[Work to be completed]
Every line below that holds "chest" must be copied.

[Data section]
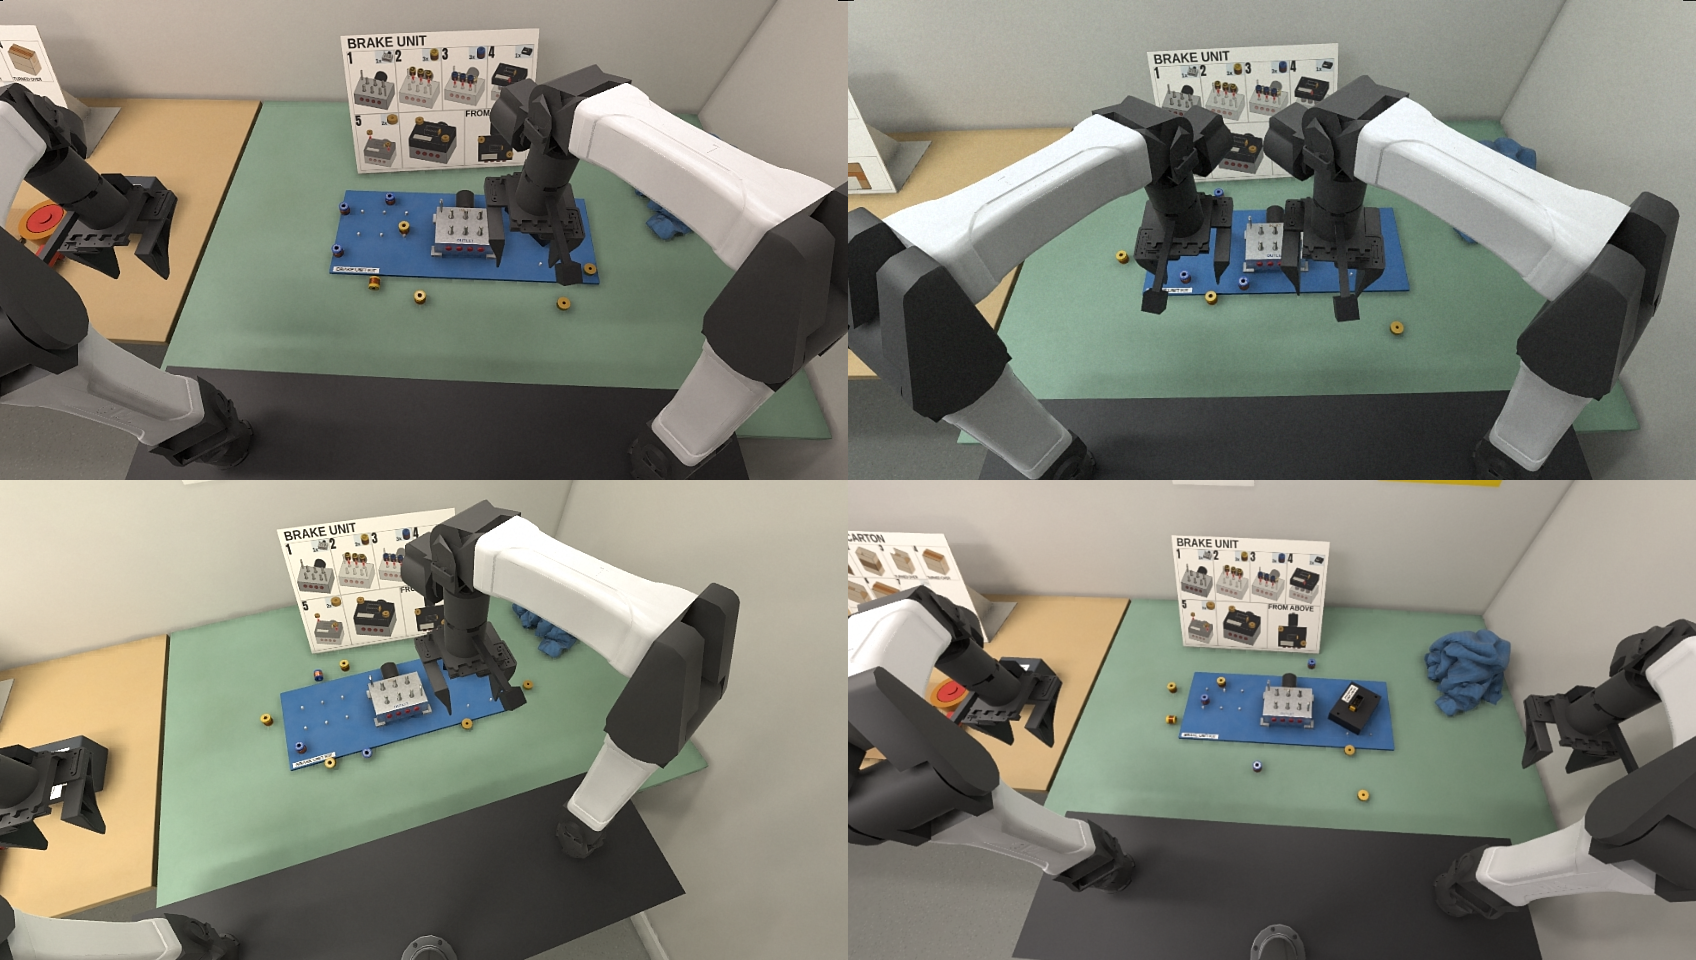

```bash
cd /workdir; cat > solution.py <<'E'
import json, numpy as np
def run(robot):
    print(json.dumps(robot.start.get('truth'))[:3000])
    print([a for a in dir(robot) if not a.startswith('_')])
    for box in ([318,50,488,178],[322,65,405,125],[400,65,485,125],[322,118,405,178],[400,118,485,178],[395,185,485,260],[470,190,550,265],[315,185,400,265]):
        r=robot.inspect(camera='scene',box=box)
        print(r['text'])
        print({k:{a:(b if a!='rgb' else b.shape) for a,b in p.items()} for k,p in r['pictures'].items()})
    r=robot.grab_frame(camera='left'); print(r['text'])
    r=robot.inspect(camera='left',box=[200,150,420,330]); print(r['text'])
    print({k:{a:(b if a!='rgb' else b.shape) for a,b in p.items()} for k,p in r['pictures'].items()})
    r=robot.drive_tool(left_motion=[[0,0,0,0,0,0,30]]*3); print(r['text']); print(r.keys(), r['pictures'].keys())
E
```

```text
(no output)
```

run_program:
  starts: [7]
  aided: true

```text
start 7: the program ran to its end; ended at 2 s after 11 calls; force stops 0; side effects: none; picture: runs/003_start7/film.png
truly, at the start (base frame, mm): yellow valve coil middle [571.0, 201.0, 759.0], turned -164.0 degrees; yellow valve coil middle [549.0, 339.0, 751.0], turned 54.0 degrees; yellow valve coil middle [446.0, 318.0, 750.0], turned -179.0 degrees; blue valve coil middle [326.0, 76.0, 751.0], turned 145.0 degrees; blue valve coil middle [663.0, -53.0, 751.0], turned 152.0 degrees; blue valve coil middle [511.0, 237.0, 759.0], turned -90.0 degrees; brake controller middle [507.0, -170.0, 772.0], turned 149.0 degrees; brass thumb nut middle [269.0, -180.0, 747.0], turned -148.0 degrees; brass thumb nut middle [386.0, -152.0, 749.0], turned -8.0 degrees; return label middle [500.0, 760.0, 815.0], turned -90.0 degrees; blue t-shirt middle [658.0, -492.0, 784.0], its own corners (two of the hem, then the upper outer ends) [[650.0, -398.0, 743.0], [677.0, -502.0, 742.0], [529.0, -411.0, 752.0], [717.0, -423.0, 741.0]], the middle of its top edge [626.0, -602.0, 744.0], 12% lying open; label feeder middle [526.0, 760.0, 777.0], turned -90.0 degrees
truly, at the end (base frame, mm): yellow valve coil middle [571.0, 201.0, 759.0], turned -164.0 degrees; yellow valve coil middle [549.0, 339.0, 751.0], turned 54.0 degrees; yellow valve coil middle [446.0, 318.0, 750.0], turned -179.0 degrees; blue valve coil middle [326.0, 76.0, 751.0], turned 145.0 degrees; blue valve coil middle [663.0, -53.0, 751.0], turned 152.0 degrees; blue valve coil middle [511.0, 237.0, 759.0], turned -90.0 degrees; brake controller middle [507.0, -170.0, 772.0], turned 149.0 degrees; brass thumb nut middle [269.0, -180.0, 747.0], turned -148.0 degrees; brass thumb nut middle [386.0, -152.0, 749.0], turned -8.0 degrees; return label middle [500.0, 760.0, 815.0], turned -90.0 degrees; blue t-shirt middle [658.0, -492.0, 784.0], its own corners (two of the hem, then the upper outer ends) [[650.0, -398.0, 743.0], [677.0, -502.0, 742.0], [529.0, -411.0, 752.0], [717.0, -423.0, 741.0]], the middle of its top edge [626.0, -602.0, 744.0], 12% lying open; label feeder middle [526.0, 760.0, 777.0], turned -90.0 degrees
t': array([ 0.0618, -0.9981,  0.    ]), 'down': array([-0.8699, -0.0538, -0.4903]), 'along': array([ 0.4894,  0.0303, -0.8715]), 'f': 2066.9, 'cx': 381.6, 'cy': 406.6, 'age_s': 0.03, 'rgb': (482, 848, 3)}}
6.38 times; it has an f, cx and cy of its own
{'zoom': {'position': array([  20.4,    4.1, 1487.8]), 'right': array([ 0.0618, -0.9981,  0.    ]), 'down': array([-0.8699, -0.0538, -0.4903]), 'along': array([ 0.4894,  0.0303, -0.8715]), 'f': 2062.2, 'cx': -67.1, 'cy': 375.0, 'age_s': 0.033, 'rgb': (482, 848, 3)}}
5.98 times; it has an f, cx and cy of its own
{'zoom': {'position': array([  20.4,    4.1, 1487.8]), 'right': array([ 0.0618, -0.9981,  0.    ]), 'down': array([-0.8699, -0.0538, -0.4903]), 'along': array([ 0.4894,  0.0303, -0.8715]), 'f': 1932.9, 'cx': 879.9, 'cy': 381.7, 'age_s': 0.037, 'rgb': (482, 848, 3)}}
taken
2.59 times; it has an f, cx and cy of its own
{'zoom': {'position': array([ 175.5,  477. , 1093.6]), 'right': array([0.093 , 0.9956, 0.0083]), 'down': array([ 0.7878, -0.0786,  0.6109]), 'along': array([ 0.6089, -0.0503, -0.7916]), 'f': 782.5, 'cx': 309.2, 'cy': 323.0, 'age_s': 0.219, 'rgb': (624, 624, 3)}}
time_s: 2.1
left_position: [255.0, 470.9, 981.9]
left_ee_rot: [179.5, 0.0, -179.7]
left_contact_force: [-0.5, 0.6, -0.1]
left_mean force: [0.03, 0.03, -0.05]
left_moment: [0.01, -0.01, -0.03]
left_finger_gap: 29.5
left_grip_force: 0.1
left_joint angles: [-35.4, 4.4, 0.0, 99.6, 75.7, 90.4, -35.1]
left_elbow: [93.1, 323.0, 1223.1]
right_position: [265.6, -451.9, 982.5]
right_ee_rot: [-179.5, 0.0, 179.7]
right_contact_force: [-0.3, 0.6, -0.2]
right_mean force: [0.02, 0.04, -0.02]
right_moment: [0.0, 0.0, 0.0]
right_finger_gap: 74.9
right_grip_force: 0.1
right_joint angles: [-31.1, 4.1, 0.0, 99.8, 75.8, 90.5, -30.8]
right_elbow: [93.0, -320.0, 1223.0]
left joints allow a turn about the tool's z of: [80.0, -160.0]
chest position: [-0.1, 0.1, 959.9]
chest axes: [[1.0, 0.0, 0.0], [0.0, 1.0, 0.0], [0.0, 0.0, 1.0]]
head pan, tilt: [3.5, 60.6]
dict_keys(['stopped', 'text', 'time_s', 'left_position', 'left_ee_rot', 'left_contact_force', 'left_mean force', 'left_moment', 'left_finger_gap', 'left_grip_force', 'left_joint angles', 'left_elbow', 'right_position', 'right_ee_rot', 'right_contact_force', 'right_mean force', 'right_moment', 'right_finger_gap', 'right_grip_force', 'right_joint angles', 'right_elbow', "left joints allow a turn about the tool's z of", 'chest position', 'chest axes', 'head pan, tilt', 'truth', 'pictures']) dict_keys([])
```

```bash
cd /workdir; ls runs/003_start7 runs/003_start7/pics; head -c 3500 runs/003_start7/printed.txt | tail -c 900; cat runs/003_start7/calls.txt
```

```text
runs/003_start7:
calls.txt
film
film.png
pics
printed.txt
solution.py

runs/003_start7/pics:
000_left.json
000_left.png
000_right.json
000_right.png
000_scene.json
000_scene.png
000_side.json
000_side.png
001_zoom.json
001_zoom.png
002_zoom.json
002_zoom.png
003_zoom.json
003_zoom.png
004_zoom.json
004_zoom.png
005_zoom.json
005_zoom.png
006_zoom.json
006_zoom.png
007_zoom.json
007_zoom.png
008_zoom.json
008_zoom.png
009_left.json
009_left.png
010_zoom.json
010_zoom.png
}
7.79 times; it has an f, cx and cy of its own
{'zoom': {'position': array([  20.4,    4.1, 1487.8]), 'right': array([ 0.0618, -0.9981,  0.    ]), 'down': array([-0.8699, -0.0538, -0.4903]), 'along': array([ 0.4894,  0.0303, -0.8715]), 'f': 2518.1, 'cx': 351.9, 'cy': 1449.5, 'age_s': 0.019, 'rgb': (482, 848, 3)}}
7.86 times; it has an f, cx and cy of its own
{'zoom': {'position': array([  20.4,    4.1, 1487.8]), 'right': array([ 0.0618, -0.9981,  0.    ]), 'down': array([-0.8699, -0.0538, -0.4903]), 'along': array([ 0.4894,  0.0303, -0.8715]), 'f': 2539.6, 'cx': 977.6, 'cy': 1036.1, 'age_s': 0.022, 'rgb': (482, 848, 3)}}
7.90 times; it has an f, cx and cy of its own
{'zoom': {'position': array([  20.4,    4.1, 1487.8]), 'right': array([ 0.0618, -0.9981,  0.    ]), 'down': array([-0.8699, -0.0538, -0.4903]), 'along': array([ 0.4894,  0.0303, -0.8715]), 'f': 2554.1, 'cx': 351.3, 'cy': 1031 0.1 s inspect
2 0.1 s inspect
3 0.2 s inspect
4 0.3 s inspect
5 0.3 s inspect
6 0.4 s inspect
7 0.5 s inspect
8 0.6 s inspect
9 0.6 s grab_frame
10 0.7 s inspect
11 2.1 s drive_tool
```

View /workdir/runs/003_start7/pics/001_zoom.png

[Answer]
chest position: [-0.1, 0.1, 959.9]
chest axes: [[1.0, 0.0, 0.0], [0.0, 1.0, 0.0], [0.0, 0.0, 1.0]]
dict_keys(['stopped', 'text', 'time_s', 'left_position', 'left_ee_rot', 'left_contact_force', 'left_mean force', 'left_moment', 'left_finger_gap', 'left_grip_force', 'left_joint angles', 'left_elbow', 'right_position', 'right_ee_rot', 'right_contact_force', 'right_mean force', 'right_moment', 'right_finger_gap', 'right_grip_force', 'right_joint angles', 'right_elbow', "left joints allow a turn about the tool's z of", 'chest position', 'chest axes', 'head pan, tilt', 'truth', 'pictures']) dict_keys([])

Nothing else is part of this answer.